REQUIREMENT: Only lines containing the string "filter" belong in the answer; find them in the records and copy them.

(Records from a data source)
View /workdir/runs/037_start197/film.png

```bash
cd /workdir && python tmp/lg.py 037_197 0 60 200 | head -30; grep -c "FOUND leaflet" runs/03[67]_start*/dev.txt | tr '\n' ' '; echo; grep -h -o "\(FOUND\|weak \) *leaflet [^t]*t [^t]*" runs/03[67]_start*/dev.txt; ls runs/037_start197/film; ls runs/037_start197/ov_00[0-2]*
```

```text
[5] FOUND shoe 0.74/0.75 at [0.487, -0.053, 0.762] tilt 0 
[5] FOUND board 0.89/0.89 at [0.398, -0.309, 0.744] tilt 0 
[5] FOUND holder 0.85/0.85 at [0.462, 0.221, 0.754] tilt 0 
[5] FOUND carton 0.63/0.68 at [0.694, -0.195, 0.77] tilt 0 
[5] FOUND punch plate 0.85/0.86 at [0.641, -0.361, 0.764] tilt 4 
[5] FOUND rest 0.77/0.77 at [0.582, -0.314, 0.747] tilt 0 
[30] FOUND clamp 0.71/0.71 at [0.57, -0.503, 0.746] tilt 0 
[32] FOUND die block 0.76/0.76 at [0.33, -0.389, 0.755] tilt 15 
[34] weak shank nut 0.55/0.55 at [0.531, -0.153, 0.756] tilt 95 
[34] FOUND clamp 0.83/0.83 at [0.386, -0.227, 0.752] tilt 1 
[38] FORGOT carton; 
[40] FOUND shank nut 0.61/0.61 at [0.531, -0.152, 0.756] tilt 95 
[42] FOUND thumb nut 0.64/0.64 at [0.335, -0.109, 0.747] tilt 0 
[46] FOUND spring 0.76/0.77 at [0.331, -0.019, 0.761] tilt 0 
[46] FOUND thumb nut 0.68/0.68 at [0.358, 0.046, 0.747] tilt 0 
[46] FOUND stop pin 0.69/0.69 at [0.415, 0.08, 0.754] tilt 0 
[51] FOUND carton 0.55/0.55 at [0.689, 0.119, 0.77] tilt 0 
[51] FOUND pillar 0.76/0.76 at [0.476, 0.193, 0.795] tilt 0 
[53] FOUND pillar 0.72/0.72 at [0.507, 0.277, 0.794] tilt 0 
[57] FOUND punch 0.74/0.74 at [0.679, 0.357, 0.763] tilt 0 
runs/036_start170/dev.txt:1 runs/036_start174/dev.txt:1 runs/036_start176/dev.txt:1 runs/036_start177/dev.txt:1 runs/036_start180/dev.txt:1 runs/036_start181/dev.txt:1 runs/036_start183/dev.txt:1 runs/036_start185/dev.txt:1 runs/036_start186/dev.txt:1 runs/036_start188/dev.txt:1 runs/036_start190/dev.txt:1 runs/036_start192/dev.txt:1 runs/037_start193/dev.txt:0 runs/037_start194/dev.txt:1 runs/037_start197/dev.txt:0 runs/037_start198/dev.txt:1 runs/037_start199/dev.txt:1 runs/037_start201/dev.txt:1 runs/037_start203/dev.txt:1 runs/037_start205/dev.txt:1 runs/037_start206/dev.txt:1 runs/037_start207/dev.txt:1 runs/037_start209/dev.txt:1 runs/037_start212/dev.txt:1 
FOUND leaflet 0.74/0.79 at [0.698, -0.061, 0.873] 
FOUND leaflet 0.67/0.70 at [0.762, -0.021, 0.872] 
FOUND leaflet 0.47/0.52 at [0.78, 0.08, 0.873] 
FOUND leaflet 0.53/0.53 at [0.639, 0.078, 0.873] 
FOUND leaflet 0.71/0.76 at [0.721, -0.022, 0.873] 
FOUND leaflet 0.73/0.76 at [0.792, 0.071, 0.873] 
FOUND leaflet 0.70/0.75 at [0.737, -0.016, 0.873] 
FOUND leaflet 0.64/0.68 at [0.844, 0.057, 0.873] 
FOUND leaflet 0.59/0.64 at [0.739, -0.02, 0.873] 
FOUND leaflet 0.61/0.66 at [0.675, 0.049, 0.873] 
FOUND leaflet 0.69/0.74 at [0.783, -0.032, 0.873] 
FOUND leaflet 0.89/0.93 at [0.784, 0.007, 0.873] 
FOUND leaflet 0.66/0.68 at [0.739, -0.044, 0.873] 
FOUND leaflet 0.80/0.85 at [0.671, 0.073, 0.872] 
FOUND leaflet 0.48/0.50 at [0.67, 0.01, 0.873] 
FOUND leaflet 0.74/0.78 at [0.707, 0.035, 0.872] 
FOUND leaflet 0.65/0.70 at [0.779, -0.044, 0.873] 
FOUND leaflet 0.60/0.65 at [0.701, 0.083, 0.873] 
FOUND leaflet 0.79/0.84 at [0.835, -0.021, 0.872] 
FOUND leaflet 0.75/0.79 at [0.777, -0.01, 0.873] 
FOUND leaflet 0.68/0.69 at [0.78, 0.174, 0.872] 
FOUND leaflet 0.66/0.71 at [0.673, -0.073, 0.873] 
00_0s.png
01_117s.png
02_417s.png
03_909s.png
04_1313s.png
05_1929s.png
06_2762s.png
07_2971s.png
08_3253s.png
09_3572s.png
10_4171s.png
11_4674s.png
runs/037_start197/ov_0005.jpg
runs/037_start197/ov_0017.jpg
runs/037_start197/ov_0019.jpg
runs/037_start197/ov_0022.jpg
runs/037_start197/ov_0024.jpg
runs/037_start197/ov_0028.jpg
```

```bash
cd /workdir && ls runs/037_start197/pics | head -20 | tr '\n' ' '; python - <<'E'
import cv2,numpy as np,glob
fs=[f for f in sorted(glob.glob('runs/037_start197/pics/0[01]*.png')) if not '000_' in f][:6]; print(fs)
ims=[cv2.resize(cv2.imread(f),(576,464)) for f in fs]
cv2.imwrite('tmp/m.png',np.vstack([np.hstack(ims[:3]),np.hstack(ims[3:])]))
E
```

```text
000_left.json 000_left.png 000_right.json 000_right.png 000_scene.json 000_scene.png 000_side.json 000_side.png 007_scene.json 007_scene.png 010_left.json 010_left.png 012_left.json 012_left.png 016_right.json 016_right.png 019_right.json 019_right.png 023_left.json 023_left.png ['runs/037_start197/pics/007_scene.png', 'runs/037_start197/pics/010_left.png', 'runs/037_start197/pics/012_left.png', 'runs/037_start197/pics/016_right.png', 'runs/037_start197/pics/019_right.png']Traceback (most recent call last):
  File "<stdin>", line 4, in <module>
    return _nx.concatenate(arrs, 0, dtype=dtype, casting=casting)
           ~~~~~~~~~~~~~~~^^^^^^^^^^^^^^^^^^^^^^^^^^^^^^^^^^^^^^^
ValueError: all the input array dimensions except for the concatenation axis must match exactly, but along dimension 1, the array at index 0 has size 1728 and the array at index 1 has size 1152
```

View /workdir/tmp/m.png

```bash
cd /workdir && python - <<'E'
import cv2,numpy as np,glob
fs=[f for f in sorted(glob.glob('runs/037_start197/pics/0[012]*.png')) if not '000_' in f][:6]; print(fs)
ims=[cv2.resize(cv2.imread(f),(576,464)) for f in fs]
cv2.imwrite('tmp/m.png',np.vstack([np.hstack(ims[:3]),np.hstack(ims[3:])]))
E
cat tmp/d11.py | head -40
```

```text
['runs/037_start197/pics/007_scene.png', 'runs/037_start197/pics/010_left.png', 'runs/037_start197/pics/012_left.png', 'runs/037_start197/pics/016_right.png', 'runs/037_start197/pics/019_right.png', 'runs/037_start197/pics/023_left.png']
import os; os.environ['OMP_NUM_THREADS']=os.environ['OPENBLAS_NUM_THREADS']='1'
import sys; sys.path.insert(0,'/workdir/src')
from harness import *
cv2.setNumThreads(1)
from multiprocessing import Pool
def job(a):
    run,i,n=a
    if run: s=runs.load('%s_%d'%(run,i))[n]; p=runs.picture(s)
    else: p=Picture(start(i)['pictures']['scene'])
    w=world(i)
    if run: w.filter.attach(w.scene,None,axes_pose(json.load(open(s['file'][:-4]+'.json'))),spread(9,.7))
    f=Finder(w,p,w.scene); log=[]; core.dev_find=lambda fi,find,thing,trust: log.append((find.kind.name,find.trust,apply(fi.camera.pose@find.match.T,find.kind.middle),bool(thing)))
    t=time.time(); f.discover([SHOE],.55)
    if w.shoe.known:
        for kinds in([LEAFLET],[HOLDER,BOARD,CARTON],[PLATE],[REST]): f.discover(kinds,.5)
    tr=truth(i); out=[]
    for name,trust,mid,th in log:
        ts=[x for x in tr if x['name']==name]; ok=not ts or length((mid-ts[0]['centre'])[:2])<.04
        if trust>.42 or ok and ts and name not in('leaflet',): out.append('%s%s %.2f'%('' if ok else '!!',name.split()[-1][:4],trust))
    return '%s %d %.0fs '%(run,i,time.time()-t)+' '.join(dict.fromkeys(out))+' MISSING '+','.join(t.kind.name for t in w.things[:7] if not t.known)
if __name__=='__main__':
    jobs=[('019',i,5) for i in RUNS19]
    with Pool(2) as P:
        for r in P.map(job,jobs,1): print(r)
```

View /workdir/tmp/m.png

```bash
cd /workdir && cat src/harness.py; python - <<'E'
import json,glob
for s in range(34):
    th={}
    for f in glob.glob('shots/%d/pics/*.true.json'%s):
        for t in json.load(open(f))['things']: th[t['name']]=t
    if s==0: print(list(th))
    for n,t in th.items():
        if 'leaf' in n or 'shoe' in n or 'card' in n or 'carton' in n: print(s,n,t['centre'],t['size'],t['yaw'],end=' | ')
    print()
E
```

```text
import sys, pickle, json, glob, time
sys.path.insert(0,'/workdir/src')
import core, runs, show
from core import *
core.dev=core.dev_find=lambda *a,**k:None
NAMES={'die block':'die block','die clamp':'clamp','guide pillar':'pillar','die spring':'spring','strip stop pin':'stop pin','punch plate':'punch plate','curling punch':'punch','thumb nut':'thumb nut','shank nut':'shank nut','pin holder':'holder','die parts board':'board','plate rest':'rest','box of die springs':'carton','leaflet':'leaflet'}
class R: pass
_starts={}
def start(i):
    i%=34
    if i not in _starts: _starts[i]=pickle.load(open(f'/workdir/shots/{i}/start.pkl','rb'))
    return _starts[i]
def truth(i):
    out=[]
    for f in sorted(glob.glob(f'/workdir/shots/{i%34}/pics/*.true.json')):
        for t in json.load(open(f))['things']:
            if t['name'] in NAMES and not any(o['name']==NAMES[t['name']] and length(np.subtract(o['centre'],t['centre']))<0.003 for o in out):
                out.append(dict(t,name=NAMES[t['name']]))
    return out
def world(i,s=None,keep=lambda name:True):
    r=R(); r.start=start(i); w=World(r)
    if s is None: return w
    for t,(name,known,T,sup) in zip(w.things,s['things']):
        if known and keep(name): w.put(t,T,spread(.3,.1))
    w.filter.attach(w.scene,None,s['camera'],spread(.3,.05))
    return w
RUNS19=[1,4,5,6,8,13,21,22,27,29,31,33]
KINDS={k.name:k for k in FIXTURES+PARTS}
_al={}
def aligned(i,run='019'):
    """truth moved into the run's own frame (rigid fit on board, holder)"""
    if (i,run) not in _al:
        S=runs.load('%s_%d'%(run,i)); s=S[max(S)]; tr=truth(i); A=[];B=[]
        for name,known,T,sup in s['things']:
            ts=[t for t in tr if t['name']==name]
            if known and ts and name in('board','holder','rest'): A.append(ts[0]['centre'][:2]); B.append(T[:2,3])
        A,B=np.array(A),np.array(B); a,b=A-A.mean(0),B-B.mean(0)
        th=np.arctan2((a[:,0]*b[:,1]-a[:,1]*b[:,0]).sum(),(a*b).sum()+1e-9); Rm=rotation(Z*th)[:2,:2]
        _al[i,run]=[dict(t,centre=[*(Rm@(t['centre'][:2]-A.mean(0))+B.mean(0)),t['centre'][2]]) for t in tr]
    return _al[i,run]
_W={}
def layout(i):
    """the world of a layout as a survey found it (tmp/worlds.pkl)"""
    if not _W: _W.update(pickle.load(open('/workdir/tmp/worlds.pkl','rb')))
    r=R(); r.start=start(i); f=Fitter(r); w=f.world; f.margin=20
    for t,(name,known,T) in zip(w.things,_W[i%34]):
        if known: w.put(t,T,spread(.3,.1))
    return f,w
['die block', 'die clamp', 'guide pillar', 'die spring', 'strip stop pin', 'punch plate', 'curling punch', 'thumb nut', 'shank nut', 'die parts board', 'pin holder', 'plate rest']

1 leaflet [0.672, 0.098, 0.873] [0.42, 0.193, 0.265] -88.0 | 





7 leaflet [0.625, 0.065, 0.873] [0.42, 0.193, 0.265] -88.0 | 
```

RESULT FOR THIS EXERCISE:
    if run: w.filter.attach(w.scene,None,axes_pose(json.load(open(s['file'][:-4]+'.json'))),spread(9,.7))
    w.filter.attach(w.scene,None,s['camera'],spread(.3,.05))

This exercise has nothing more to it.